Visualization is essential in vitreoretinal surgery but not an argument to do a phaco-vit in a majority of cases.


Today’s patients expect near-perfect refractive outcomes. Don’t dabble in cataract surgery; if you cannot see well enough to perform high-quality vitreous surgery, send the patient for cataract surgery before performing macular surgery.  Phaco-vit surgery does not produce consistent, precise refractive outcomes that patients want and deserve.

Vitrectomy does not cause cataract; it causes rapid progression of pre-existing nuclear sclerosis. Do not hesitate to do a lensectomy in inflammatory, proliferative vitreoretinopathy, complex trauma or uveitis cases. Do not leave capsule, touch iris or implant an intraocular lens in severe uveitis vitrectomy cases. Contact-based macular visualization produces better lateral and axial resolution (modulation transfer function) than non-contact visualization (BIOM, Oculus, or ReSight, Carl Zeiss) by eliminating all corneal asphericity. Contact-based wide angle-visualization provides 10 degrees greater field of view than non-contact and better resolution.


Vitreoretinal surgery is not an extreme sport or fame game.
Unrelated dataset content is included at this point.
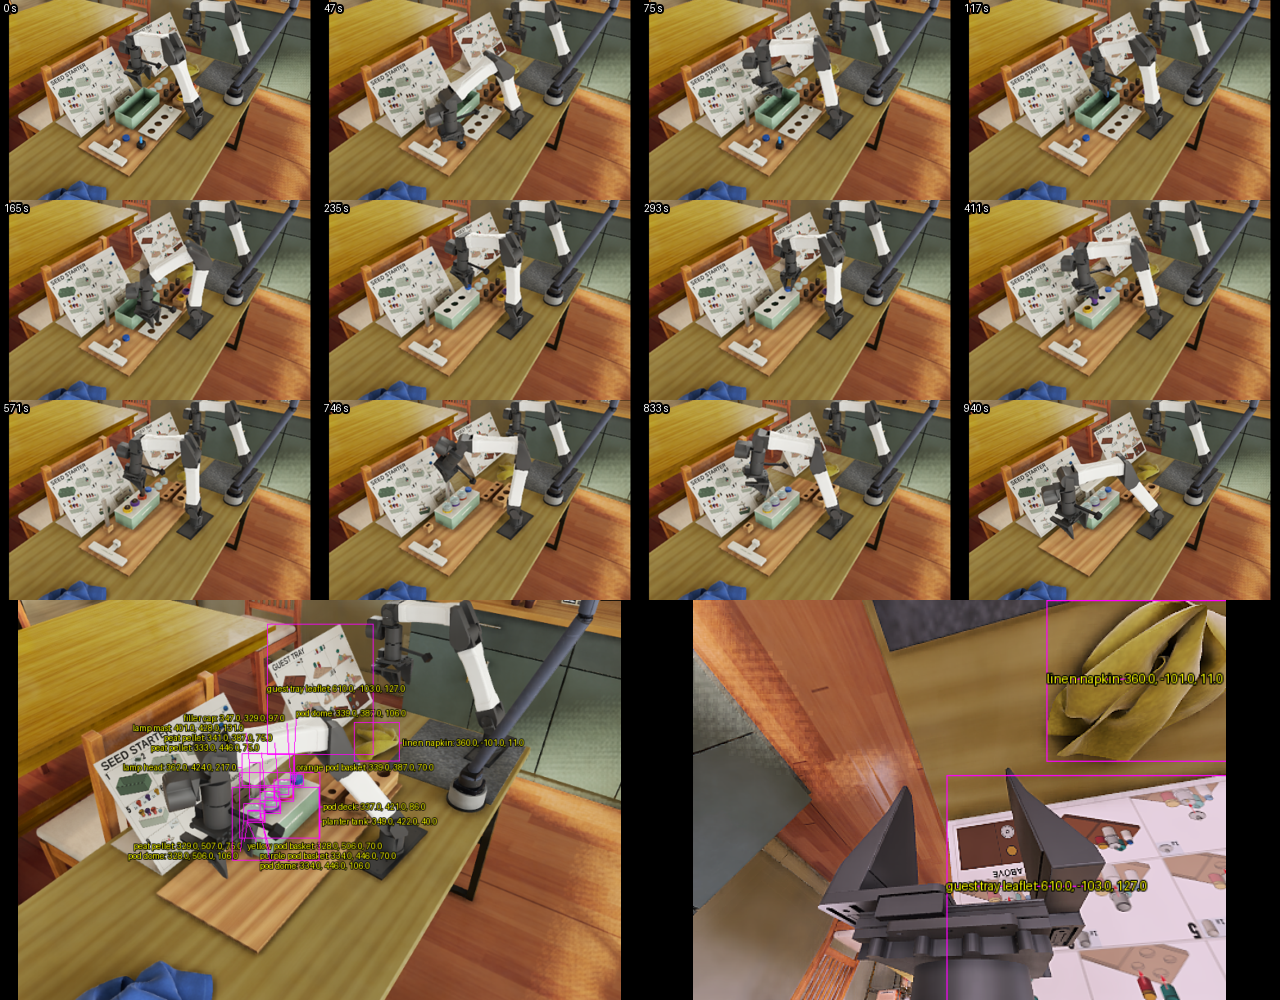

Surgery is not about making a show-and-tell video or doing combined procedures, endoscopy or intraoperative optical coherence tomography; it is about focusing on the primary surgical goal—restoring or preserving vision. Overly aggressive posterior vitreous detachment creation causes many iatrogenic retinal breaks and excessive use of silicone oil.


Linear thinking produces bad outcomes; multi-branching algorithms are essential for problem solving.

Understanding, concept-based learning is essential and is far more effective and utilizable than rote memorization, content-based learning. Vitreoretinal surgeons should understand the physics behind surgical fluidics and imaging, the physical chemistry of silicone oil, gas and liquid perfluorocarbon, and the biology of angiogenesis and apoptosis.  The surgeon must learn how to set up and operate all vitreoretinal machines to avoid mistakes and dependence on the OR staff.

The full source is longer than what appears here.